LA TIMES: Future uncertain for students caught up in Corinthian’s collapse

Career College Central Summary:

  • Tiffany Johnson wishes that she could put Heald College behind her and get a fresh start elsewhere.
  • But as one of tens of thousands of students caught up in the collapse of Corinthian Colleges Inc., her options are bleak: Continue pursuing what she believes will be a worthless credential, or drop out with nearly $26,000 in debt.
  • "I feel like I'm just stuck," said Johnson, 26, a medical assisting student at Heald College-Hayward in the East Bay. "I have no choice. I'm going to have to finish."
  • Orange County-based Corinthian Colleges is preparing to sell off the bulk of its schools amid federal and state investigations. Meanwhile, students at nearly 85 schools across the country have been in a months-long limbo as the for-profit college company and the U.S. Department of Education sought buyers who could ensure a proper transition.

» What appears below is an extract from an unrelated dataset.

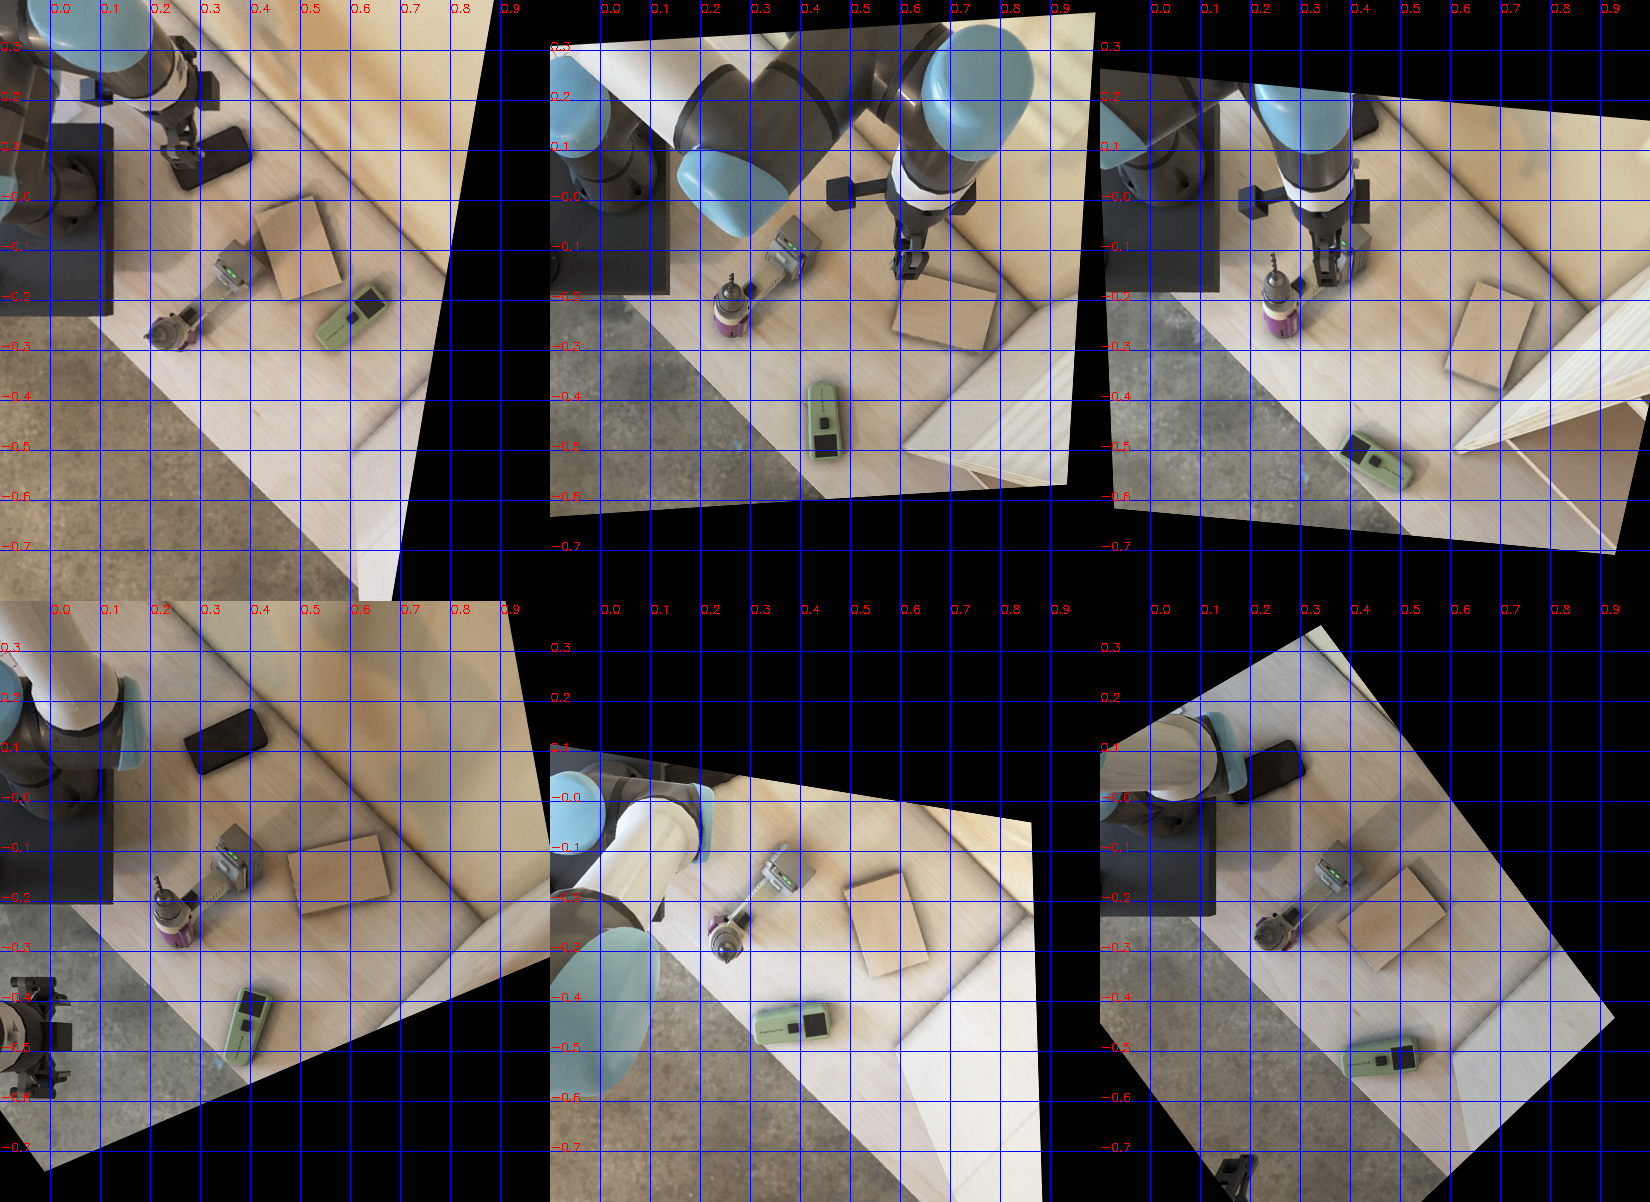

  • Corinthian and the Education Department announced a deal last week that would allow a nonprofit student loan servicer to purchase 56 of the company's schools for $24 million. Corinthian is still looking to sell nearly three dozen other schools, most of which are in California.
  • Many students say they would prefer to start over and have their loans forgiven. Advocacy groups question why the Education Department hasn't given students such an option.
  • "In this entire process, students have had very, very little to say about what happens to them," said Robyn Smith, a former deputy attorney general in California who now works with the National Consumer Law Center. "I'm sure there are quite a few students who want to finish and continue, but quite a few other students don't want to continue at a company that is offering a questionable education."